Letting Go
I'm convinced that parenting is an 18+ year journey in letting go.
This week I've been working on moving Samuel from sleeping in the bassinet in our room to the crib in his own room. We've kept him in our room for a long time because his room is the coldest in the house, so we had to wait until the weather warmed up enough before making the transition.

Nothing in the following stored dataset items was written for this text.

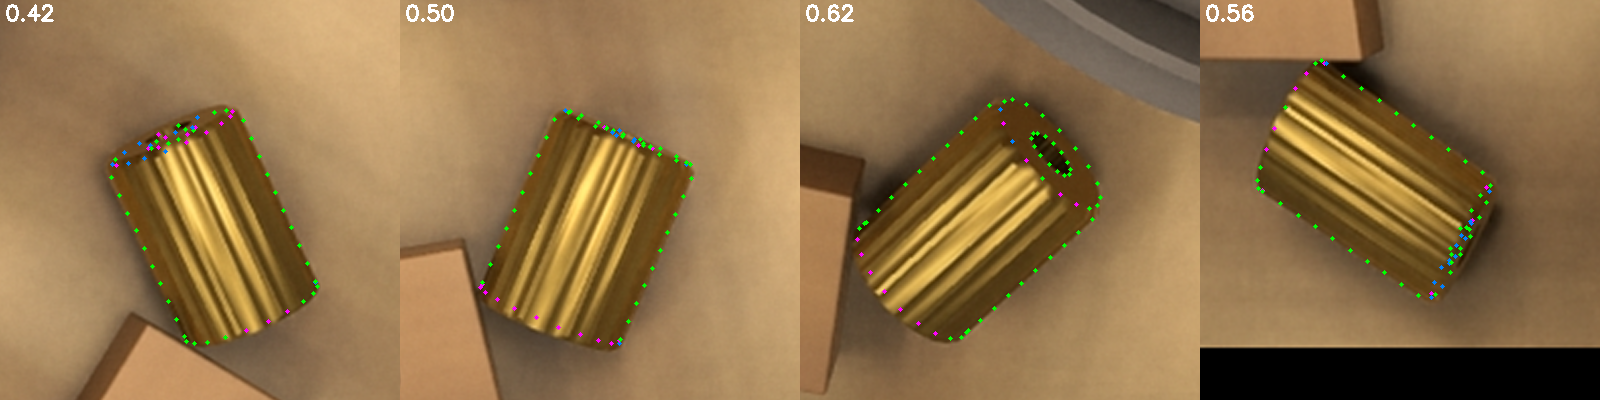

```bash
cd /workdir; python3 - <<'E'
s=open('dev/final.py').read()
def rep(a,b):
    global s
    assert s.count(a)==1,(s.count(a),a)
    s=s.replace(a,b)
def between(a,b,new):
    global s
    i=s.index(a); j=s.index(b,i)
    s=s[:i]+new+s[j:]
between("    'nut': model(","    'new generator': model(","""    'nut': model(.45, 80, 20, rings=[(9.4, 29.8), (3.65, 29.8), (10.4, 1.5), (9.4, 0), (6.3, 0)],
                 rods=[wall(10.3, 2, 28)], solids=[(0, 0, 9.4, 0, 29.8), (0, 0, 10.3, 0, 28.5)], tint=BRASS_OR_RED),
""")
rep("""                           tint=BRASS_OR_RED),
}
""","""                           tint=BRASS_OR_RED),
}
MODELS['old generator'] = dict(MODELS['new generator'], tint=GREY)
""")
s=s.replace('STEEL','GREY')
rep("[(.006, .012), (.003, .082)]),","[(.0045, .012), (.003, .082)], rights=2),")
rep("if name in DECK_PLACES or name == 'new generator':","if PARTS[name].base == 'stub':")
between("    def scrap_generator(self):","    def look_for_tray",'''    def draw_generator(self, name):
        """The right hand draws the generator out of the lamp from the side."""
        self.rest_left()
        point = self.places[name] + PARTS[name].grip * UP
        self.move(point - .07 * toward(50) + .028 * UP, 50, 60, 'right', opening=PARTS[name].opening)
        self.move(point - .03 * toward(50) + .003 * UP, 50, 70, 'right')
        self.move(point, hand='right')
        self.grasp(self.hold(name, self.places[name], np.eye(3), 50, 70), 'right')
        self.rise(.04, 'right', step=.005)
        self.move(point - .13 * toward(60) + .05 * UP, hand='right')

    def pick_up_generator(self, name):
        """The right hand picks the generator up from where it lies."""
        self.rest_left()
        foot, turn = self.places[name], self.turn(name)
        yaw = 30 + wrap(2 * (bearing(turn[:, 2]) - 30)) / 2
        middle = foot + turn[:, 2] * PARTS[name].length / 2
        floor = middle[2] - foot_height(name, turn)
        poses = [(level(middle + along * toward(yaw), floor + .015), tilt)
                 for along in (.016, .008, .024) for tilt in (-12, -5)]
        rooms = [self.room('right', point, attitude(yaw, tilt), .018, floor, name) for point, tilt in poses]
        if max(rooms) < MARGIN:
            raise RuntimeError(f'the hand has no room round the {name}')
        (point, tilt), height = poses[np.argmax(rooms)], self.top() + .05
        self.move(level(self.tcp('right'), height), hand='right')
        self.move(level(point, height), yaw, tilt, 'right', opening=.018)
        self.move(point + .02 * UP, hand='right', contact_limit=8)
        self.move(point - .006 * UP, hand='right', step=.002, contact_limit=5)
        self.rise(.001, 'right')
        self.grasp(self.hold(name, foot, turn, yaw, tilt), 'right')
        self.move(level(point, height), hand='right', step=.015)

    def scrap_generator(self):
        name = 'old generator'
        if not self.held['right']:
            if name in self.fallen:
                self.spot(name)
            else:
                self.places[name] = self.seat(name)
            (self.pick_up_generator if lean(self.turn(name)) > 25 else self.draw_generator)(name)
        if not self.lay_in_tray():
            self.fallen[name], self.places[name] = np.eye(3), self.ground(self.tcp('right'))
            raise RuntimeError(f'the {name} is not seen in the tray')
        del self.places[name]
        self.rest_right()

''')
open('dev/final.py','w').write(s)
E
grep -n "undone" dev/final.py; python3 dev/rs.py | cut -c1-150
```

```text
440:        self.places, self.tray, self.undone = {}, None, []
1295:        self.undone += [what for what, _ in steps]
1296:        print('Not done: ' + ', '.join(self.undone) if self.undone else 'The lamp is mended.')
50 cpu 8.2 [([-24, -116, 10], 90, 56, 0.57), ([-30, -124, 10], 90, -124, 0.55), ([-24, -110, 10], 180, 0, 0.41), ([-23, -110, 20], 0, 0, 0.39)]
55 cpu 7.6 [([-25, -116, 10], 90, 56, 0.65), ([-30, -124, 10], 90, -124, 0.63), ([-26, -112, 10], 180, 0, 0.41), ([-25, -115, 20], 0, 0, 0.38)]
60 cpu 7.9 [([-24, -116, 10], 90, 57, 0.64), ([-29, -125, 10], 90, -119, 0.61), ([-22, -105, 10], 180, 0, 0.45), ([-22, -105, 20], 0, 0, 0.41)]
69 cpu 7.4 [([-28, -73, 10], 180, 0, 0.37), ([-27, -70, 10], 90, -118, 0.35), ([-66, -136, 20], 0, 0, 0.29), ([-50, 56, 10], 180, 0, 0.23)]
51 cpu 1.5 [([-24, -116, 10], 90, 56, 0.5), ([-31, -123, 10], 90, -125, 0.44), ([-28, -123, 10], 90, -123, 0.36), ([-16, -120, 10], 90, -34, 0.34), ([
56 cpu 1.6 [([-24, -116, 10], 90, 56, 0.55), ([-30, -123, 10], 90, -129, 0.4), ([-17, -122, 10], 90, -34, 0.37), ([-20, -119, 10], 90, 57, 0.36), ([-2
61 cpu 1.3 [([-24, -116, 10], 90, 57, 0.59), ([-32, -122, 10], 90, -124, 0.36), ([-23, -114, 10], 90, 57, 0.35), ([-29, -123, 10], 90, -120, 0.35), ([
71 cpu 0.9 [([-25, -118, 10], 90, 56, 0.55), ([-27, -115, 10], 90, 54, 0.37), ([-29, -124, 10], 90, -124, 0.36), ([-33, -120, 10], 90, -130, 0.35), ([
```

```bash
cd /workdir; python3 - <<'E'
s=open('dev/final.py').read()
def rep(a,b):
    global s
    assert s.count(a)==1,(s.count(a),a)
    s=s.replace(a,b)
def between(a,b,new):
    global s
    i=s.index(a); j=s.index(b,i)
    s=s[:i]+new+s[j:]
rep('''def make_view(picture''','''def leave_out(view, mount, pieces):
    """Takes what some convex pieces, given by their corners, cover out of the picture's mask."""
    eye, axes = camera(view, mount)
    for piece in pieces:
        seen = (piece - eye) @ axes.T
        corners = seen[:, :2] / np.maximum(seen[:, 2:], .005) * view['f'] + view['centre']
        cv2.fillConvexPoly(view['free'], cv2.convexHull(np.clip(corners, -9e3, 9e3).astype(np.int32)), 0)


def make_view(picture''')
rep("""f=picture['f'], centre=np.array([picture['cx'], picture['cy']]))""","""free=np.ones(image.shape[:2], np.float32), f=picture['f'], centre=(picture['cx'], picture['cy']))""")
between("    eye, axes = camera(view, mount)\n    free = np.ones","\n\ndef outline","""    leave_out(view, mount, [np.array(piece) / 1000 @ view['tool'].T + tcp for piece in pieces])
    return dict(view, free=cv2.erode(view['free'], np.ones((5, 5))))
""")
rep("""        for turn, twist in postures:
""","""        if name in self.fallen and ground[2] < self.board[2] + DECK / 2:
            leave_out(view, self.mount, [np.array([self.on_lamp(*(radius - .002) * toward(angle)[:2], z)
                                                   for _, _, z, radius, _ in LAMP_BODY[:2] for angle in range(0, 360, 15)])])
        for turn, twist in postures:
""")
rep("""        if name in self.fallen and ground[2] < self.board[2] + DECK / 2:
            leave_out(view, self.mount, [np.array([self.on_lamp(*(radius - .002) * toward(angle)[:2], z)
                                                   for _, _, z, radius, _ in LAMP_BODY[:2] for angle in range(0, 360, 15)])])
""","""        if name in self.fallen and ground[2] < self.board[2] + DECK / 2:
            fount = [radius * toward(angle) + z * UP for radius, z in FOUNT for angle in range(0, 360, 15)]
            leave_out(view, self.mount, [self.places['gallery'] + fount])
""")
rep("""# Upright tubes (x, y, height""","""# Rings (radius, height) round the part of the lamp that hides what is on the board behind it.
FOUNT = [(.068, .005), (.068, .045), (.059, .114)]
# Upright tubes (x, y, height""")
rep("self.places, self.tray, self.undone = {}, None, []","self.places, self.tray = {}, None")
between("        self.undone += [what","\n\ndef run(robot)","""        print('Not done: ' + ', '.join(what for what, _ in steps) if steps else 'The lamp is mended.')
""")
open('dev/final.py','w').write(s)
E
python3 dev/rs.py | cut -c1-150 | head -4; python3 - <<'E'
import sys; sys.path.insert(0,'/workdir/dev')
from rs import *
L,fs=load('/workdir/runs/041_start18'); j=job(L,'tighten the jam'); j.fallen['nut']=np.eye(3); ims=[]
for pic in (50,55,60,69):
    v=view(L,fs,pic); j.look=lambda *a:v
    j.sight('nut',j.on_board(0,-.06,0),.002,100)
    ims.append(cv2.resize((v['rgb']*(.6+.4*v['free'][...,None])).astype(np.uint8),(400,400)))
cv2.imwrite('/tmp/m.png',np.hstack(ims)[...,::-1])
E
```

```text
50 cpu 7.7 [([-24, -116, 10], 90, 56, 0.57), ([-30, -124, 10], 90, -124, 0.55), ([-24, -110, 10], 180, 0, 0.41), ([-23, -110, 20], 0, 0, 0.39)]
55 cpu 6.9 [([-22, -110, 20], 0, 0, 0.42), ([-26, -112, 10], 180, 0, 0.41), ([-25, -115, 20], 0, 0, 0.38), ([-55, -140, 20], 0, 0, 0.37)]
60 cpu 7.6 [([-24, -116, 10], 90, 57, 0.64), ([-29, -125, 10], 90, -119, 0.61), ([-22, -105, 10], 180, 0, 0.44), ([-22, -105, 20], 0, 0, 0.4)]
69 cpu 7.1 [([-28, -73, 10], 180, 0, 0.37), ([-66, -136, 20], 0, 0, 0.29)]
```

He's had his naps in his crib this week, but tonight is his first night in his own room. And part of me is a bit sad. No longer will he be sleeping right at my side every night. It sounds a bit dramatic, but it really is the first of many times in his life in which we will have to let go.....someday it will be sending him off to pre-school, then to school, then driving, then the first date...... Some parents are still letting go of their children after they're grown and married, releasing their children and grandchildren to live in foreign lands. Loving and letting go. Simultaneously. It's not necessarily easy. But it's part of life and part of parenting. Truth be told, it's the point of parenting.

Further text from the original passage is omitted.